Home

Of honey, beeswax, and honeybees...

A photograph which shows a pint
jar of honey, several blocks of beeswax, and a comb with adhering bees.

The products of the hive which bind us together with a common love of beekeeping: Honey, Beeswax, and Honeybees.

 

 

Labels

I make the labels for my jars of honey on a computer by use of the HiJaak drawing program. A master sheet of labels is made on a laser printer then pages of labels are produced on a copy machine. A yellow marker pen gives the bit of color to the labels. The labels are cut out with scissors then pasted on the jars with flour paste

Paste for Labels

I make flour paste by taking 1/3 cup of all-purpose flour and slowly adding a pint of water while stirring to get a good, smooth mixture. Cook over medium heat, stirring constantly, until the mixture boils for about 3 minutes. After it cools a little, I stir in about 1/4 teaspoon of clove oil as a preservative...makes it smell good too. Rice flour makes a whiter paste which I've used over the years in my bookbinding projects, but for affixing honey labels it makes no difference.

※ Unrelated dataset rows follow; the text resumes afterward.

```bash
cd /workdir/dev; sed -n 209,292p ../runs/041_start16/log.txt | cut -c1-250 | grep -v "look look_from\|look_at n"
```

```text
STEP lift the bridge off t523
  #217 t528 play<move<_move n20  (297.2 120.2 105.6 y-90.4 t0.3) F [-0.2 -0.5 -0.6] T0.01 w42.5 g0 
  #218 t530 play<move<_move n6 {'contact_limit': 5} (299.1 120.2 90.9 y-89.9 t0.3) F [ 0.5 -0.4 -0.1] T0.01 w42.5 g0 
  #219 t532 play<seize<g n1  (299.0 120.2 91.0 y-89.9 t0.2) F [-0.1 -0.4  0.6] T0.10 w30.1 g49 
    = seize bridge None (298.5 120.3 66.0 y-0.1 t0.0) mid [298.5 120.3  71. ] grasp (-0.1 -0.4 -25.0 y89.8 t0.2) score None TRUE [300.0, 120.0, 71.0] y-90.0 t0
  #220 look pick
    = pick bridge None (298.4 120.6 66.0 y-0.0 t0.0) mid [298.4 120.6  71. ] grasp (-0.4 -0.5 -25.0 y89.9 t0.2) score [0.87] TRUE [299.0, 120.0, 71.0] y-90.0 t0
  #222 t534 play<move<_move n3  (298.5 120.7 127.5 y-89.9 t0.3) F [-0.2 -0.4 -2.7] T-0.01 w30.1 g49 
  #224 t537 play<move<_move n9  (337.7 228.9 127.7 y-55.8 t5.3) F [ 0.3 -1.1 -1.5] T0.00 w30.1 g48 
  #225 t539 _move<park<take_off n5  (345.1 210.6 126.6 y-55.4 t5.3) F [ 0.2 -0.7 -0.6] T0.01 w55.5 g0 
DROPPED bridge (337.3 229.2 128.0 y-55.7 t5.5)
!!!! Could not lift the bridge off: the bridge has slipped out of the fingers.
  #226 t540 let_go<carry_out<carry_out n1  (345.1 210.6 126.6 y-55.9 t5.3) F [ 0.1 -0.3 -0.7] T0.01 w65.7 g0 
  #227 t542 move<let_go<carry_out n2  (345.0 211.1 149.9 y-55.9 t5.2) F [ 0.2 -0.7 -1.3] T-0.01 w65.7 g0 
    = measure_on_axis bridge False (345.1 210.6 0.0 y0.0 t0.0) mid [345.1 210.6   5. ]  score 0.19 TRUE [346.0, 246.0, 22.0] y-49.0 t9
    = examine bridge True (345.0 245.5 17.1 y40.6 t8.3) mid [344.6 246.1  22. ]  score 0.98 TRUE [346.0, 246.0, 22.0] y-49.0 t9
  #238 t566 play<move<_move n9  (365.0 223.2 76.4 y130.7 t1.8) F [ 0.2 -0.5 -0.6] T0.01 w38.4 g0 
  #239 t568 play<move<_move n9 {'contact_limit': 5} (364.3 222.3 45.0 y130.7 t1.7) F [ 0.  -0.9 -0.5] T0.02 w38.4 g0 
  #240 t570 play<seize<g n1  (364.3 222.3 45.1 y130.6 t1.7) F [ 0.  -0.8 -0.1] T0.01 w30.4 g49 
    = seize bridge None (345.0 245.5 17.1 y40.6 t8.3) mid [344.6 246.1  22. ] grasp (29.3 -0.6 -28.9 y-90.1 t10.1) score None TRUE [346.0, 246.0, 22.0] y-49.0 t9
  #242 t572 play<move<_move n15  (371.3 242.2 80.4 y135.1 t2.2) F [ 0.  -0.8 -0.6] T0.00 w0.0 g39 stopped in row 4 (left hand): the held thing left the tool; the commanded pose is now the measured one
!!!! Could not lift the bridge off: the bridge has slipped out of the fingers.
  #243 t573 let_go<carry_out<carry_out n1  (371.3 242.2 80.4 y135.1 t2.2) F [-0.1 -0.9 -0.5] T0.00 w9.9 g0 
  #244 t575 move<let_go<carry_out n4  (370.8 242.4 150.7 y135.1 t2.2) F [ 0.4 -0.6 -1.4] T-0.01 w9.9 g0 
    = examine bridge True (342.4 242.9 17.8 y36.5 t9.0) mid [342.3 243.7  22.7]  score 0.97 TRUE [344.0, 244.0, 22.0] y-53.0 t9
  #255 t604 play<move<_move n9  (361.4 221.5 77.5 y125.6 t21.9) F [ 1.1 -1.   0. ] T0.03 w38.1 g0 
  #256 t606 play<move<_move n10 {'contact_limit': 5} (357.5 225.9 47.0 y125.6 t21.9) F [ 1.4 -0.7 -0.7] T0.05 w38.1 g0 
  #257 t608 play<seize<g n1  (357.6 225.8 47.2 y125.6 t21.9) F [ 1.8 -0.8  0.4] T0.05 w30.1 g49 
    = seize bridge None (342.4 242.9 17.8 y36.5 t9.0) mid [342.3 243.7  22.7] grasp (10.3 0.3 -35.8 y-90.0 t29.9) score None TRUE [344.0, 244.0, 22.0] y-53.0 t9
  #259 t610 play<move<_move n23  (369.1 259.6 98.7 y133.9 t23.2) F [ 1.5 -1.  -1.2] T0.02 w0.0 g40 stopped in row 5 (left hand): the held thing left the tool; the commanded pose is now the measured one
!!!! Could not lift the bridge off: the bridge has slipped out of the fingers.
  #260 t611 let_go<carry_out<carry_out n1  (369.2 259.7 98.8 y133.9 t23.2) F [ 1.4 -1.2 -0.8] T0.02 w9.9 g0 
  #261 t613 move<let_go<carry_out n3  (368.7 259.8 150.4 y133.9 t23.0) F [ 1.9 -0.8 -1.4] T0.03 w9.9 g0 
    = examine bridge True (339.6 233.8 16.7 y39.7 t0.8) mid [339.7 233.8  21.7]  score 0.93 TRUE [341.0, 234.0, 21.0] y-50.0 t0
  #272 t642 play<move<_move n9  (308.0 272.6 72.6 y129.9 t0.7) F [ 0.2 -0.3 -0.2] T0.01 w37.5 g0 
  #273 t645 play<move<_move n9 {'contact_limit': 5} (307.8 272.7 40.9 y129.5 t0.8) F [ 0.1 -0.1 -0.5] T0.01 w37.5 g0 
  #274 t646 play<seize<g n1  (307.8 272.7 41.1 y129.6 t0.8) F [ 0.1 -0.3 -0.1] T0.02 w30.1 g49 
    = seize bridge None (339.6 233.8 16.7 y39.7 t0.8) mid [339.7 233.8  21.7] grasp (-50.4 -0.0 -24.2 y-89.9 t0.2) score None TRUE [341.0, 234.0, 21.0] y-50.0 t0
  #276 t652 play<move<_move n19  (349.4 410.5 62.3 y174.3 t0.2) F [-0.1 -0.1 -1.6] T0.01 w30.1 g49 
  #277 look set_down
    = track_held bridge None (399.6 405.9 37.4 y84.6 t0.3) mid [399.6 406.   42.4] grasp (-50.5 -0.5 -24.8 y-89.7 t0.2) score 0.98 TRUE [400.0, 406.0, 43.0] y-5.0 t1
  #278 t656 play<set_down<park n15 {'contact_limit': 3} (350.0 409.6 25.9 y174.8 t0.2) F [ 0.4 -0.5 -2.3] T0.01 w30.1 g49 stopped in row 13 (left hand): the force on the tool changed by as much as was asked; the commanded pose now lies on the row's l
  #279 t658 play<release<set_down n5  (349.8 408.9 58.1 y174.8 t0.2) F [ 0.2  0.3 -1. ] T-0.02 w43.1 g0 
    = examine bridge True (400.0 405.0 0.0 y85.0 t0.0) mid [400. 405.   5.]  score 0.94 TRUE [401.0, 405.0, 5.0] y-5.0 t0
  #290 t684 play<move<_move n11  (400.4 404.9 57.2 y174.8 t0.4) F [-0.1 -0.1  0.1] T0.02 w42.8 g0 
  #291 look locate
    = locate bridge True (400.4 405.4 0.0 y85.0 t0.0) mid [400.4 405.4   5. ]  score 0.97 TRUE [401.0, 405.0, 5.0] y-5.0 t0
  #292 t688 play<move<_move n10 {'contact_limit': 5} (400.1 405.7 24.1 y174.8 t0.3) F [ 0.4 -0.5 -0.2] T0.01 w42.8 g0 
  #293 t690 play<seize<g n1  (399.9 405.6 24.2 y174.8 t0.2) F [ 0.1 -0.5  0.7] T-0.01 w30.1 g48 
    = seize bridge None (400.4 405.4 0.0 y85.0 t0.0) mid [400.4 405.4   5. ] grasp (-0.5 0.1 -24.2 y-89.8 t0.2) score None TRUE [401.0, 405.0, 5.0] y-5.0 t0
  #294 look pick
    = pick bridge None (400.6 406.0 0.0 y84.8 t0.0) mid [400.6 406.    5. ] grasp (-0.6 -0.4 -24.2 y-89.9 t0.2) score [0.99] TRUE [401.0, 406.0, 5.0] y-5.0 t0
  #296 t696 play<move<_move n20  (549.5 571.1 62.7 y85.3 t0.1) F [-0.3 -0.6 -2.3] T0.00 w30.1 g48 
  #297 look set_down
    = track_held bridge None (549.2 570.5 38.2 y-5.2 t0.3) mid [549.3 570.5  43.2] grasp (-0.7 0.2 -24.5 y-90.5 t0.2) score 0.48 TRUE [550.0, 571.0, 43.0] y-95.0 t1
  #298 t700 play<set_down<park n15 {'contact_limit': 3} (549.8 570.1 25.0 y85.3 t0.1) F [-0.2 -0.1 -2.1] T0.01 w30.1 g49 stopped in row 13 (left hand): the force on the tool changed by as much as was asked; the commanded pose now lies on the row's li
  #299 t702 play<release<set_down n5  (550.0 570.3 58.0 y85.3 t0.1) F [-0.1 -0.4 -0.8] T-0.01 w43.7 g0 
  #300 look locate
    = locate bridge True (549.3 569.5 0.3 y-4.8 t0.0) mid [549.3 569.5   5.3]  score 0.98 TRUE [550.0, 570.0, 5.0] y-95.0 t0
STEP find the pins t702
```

I brush the flour paste out on a sheet of glass, pull the label across the glass to get the paste on the label, press the label on the jar, then blot the label with a damp cloth. Labels that look better and are self-adhesive can be purchased, but I enjoy making my own.

Processing Beeswax

To get clear blocks of wax, I put my wax scraps, or blocks that have trash in them, inside the leg of an old pantyhose. I tie a load up, cut it off the pantyhose, then put the load in the solar melter where it rests on a clean sheet of paper. The melted wax filters through a paper coffee filter...cheapest I can find. I collect the melted wax in a bread pan then pour it into molds if I don't wish it to harden into a big block in the bread pan. The photo shows rectangular blocks which were molded in a commercially available mold (6 blocks). The blocks have the word BEESWAX molded into the surface. The round cakes of beeswax were molded in muffin baking pans which come in small and large sizes. Teflon coated pans work well, but even so I will wipe the pans with a towel that has been sprayed with silicon lubricant just to make sure that I will get a good release.

Things to do with Beeswax

There are many things that can be done with beeswax:: make candles, compound lotions and polishes, make lost wax castings, batik, decorate eggs with Ukranian art styles, and the list goes on and on.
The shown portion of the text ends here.